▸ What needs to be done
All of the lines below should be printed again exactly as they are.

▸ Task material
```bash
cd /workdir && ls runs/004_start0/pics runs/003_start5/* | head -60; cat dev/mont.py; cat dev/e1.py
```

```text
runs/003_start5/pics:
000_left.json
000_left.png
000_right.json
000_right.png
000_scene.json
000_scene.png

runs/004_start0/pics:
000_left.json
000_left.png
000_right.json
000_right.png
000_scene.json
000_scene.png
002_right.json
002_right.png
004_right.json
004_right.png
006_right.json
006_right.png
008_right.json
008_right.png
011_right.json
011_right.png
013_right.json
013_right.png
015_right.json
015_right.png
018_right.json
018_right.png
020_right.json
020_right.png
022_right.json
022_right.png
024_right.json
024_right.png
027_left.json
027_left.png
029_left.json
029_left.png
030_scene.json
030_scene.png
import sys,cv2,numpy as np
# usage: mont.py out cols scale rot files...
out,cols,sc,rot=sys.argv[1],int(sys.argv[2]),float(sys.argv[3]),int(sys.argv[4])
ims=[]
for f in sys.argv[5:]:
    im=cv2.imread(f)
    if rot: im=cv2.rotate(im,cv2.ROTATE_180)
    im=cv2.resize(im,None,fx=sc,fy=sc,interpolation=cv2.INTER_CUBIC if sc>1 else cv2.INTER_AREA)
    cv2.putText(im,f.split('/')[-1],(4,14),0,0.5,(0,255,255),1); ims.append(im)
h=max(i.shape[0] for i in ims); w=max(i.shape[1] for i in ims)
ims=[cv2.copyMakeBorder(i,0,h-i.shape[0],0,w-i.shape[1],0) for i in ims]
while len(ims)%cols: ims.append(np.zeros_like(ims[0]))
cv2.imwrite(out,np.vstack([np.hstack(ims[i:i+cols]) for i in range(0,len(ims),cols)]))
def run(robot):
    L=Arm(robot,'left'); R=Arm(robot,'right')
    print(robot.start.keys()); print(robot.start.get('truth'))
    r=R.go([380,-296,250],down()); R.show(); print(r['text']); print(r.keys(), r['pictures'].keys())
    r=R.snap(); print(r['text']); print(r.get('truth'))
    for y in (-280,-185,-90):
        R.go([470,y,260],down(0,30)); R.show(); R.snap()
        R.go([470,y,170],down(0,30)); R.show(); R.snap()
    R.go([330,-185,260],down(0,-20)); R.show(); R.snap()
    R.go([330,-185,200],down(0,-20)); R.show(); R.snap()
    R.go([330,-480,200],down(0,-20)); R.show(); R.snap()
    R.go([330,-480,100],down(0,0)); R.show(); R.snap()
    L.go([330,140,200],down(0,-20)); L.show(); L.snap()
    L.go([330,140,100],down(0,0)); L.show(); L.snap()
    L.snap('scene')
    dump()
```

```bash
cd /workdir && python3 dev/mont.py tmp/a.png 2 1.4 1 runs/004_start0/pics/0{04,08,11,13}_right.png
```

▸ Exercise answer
```bash
cd /workdir && ls runs/004_start0/pics runs/003_start5/* | head -60; cat dev/mont.py; cat dev/e1.py
```

```text
runs/003_start5/pics:
000_left.json
000_left.png
000_right.json
000_right.png
000_scene.json
000_scene.png

runs/004_start0/pics:
000_left.json
000_left.png
000_right.json
000_right.png
000_scene.json
000_scene.png
002_right.json
002_right.png
004_right.json
004_right.png
006_right.json
006_right.png
008_right.json
008_right.png
011_right.json
011_right.png
013_right.json
013_right.png
015_right.json
015_right.png
018_right.json
018_right.png
020_right.json
020_right.png
022_right.json
022_right.png
024_right.json
024_right.png
027_left.json
027_left.png
029_left.json
029_left.png
030_scene.json
030_scene.png
import sys,cv2,numpy as np
# usage: mont.py out cols scale rot files...
out,cols,sc,rot=sys.argv[1],int(sys.argv[2]),float(sys.argv[3]),int(sys.argv[4])
ims=[]
for f in sys.argv[5:]:
    im=cv2.imread(f)
    if rot: im=cv2.rotate(im,cv2.ROTATE_180)
    im=cv2.resize(im,None,fx=sc,fy=sc,interpolation=cv2.INTER_CUBIC if sc>1 else cv2.INTER_AREA)
    cv2.putText(im,f.split('/')[-1],(4,14),0,0.5,(0,255,255),1); ims.append(im)
h=max(i.shape[0] for i in ims); w=max(i.shape[1] for i in ims)
ims=[cv2.copyMakeBorder(i,0,h-i.shape[0],0,w-i.shape[1],0) for i in ims]
while len(ims)%cols: ims.append(np.zeros_like(ims[0]))
cv2.imwrite(out,np.vstack([np.hstack(ims[i:i+cols]) for i in range(0,len(ims),cols)]))
def run(robot):
    L=Arm(robot,'left'); R=Arm(robot,'right')
    print(robot.start.keys()); print(robot.start.get('truth'))
    r=R.go([380,-296,250],down()); R.show(); print(r['text']); print(r.keys(), r['pictures'].keys())
    r=R.snap(); print(r['text']); print(r.get('truth'))
    for y in (-280,-185,-90):
        R.go([470,y,260],down(0,30)); R.show(); R.snap()
        R.go([470,y,170],down(0,30)); R.show(); R.snap()
    R.go([330,-185,260],down(0,-20)); R.show(); R.snap()
    R.go([330,-185,200],down(0,-20)); R.show(); R.snap()
    R.go([330,-480,200],down(0,-20)); R.show(); R.snap()
    R.go([330,-480,100],down(0,0)); R.show(); R.snap()
    L.go([330,140,200],down(0,-20)); L.show(); L.snap()
    L.go([330,140,100],down(0,0)); L.show(); L.snap()
    L.snap('scene')
    dump()
```

```bash
cd /workdir && python3 dev/mont.py tmp/a.png 2 1.4 1 runs/004_start0/pics/0{04,08,11,13}_right.png
```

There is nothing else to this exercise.